En ce qui concerne les micro-organismes, l’histoire de la vie regorge d’invasions importantes, on parle d’épidémies.
A la période où les hommes ont décidé de quitter leur berceau africain, grossièrement vers moins 100 000 ans avant J.-C, ils se sont comportés tout naturellement en espèce invasive. Leur succès biologique a entraîné un remodelage des chaines de prédation : ils ont ainsi fait disparaître ce qu’on appelle la mégafaune.
En Australie, ce sont de nombreuses espèces de marsupiaux géants qui y sont passées. Dans le Nouveau Monde, le mastodonte, plus grand que l’éléphant, a disparu, le mot est resté, symbole de « l’énorme ». Sur le continent européo-asiatique, les mammouths et ses cousins, les rhinocéros à poil laineux ont pu être peints par des artistes préhistoriques, avant de disparaître. Leurs témoignages peuvent s’admirer dans les grottes ornées.
A partir de 10 000 ans avant J.-C, l’universel chasseur cueilleur a peu à peu laissé la place à l’agriculteur et à l’éleveur ; c’est ce qu’on peut appeler le début de la domestication de la nature.
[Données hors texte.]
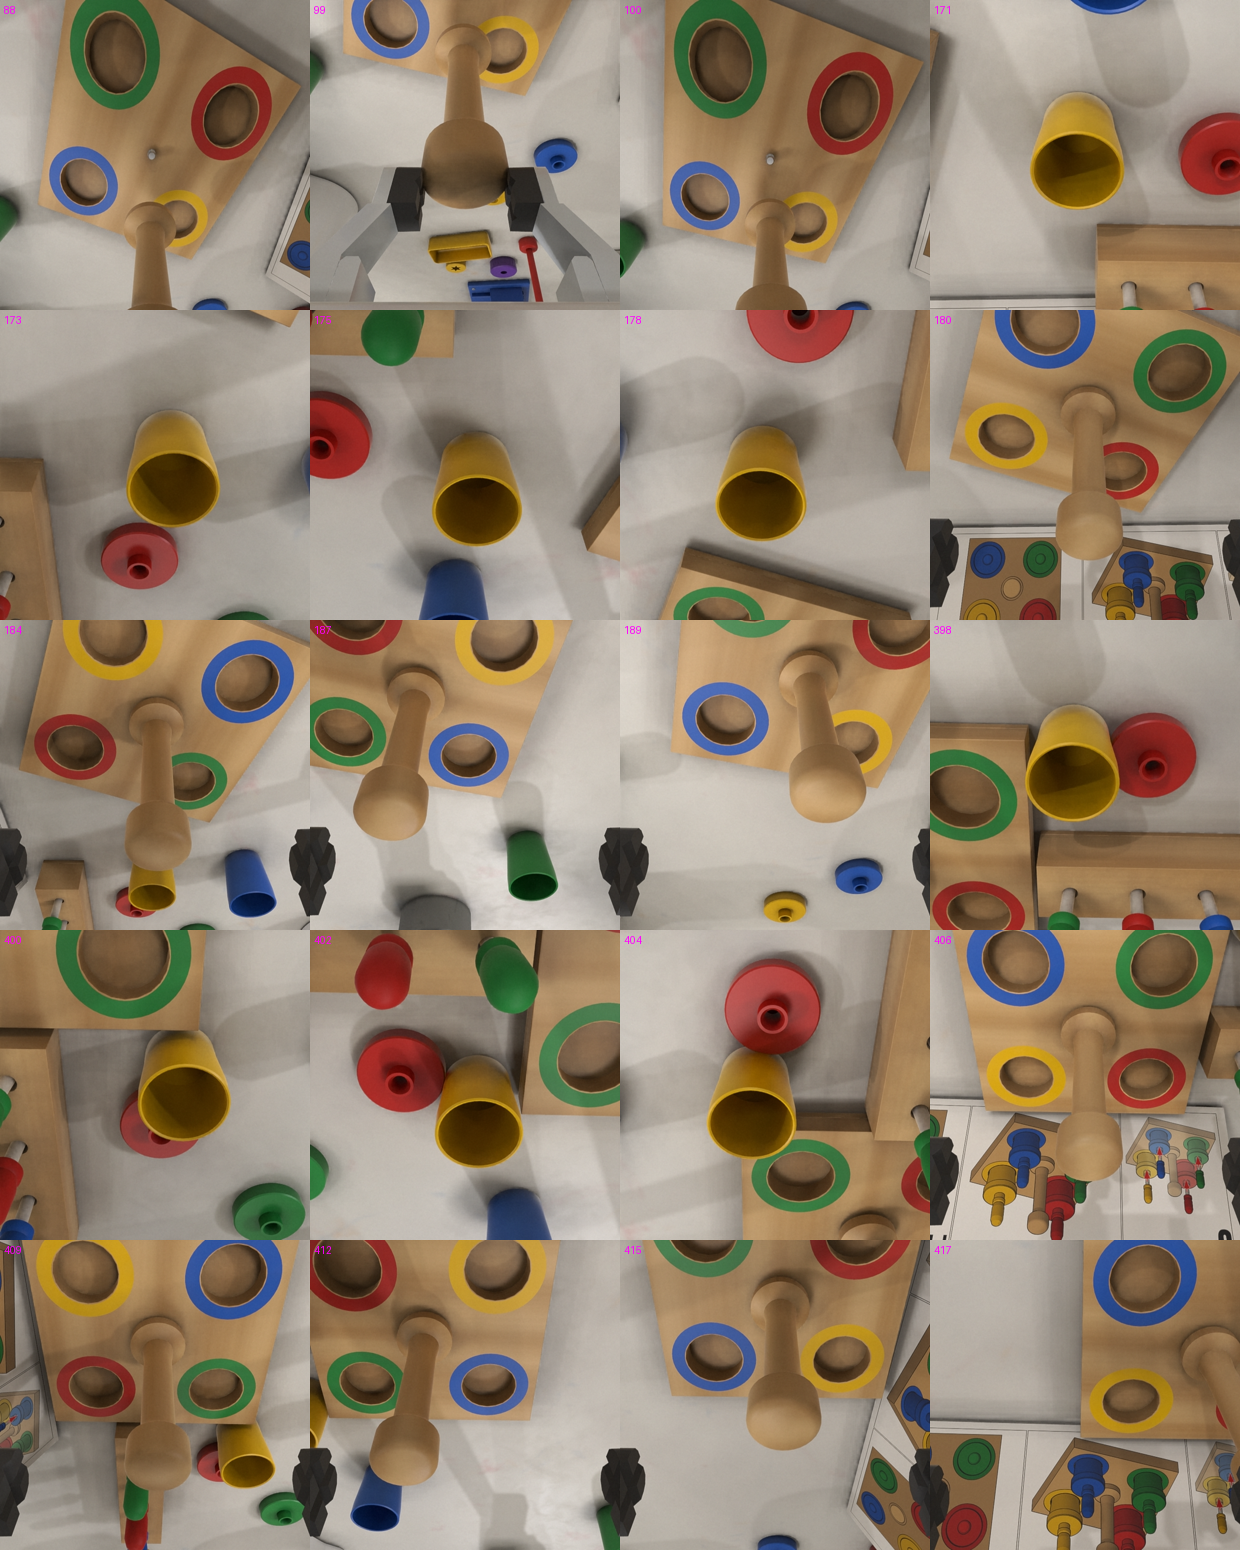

Certains y voient le début de l’anthropocène : une nouvelle ère où l’impact de l’industrie humaine, au sens large, est tel qu’il peut faire varier des paramètres physico-chimiques de son biotope. Nous sommes devenus sédentaires, territoriaux à cette époque. Et nous avons même pu rêver un instant d’abondance, rêve que nous avons aussitôt anéanti en nous multipliant de manière aveugle.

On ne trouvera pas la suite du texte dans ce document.